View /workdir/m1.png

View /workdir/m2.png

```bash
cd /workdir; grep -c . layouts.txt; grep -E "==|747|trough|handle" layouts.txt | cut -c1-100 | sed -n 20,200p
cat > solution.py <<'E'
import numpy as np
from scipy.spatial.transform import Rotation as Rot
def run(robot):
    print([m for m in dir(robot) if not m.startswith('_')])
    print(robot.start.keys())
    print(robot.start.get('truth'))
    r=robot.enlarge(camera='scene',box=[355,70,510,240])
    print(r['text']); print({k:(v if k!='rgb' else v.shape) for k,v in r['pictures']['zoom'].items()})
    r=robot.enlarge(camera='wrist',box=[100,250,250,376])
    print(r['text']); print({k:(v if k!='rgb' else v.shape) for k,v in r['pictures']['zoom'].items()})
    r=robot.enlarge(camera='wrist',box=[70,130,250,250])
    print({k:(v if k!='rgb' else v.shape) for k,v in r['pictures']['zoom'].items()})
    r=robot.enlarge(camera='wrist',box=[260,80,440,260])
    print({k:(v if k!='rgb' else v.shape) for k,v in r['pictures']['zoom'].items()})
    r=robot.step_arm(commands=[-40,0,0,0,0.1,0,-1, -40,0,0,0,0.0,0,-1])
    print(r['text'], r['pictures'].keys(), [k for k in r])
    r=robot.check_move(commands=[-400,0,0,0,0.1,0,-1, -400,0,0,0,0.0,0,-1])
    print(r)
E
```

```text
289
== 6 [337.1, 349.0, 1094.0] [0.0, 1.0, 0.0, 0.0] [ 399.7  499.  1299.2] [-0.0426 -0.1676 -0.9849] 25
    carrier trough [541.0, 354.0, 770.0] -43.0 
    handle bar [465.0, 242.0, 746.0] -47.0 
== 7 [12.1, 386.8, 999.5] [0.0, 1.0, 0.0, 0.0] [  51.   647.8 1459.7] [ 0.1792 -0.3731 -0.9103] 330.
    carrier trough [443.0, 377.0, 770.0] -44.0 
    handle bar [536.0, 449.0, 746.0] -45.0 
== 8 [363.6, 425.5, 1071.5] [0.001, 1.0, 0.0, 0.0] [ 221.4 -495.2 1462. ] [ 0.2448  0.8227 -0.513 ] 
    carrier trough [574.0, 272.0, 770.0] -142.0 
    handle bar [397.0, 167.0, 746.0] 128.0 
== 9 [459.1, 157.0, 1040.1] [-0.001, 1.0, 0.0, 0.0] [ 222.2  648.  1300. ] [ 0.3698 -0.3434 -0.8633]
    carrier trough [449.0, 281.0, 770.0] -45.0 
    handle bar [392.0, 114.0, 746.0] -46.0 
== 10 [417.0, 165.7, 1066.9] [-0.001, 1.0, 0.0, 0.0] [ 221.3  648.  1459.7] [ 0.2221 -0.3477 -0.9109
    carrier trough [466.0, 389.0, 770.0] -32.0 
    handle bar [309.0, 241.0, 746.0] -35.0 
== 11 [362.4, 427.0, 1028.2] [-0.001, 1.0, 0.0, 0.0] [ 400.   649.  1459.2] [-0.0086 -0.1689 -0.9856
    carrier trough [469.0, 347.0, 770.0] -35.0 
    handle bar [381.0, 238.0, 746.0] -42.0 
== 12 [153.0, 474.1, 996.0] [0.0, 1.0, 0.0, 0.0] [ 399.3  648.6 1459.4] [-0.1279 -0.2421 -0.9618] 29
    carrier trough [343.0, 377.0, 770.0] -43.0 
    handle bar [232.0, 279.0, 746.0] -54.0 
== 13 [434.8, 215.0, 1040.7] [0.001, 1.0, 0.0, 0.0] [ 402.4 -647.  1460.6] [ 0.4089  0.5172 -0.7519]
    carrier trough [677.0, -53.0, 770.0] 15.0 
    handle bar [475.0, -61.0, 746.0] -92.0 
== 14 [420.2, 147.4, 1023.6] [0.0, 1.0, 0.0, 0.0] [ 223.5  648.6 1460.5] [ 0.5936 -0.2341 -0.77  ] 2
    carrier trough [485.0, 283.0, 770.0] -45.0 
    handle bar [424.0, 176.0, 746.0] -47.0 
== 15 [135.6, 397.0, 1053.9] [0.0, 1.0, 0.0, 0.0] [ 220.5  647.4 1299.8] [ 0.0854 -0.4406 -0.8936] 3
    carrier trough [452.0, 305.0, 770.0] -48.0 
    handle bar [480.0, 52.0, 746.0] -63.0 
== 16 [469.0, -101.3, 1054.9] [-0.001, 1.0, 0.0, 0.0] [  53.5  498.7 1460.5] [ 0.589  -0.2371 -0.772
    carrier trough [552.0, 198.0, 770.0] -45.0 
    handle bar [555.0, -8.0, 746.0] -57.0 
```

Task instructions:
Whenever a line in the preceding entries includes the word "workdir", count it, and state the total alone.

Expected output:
3